Skype founders suing eBay

The $US1.9 billion sale of Skype to a group of US, London and Canadian investors is under threat, after Skype’s founders launched a copyright lawsuit against Skype’s owner eBay.

Joltid, a peer-to-peer software company owned by Skype’s founders, has accused Skype of infringing on its technology “at least 100,000 times each day” in the United States, CNet says. The company has also filed a copyright suit against Skype in the UK.

“The Skype companies have continued to infringe Joltid’s copyrighted works on a massive scale,” the lawsuit says.

“Each day that the Skype Companies continue to make available its internet telephone software for download, Skype users download Joltid’s copyrighted works approximately six times per second.”

Joltid is seeking a permanent injunction against Skype and damages, which it says reaches $US75 million a day. eBay denies the allegations.

“Their allegations and claims are without merit and are founded on fundamental legal and factual errors,” eBay spokesman John Pluhowski said in a statement.

The suit is the latest development in an ongoing copyright dispute between the Skype technology developers and eBay, which bought the VOIP provider for $2.6 billion in 2005.

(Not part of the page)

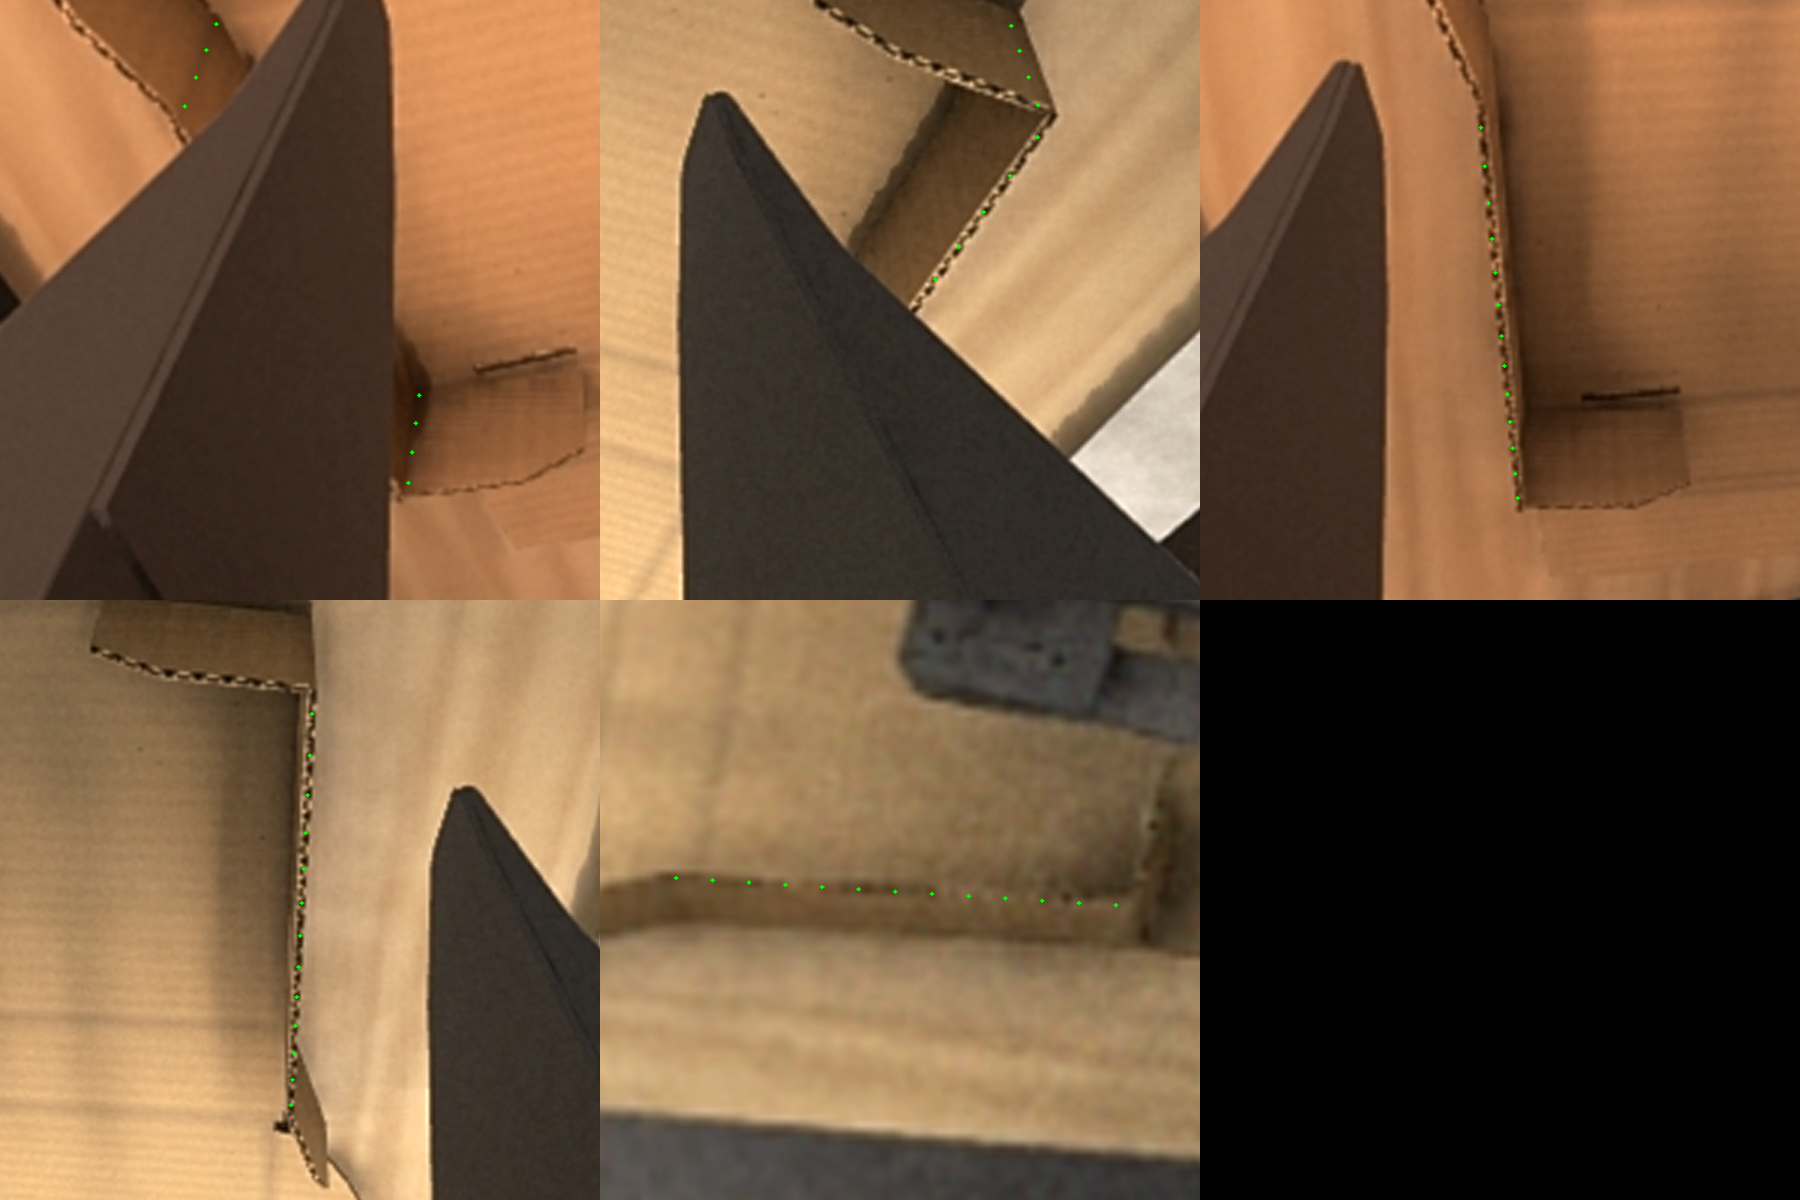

Co-founders Janus Friis and Niklas Zennstrom say Joltid holds the intellectual property rights to several key VOIP applications which it has licensed to a number of companies, including Skype.

Joltid’s lawsuit was filed in California two weeks after eBay announced its intended sale of a 65% stake in Skype to private equity firm Silver Lake Partners, London-based Index Ventures, the Canada Pension Plan Investment Board and venture capital firm Andreessen Horowitz.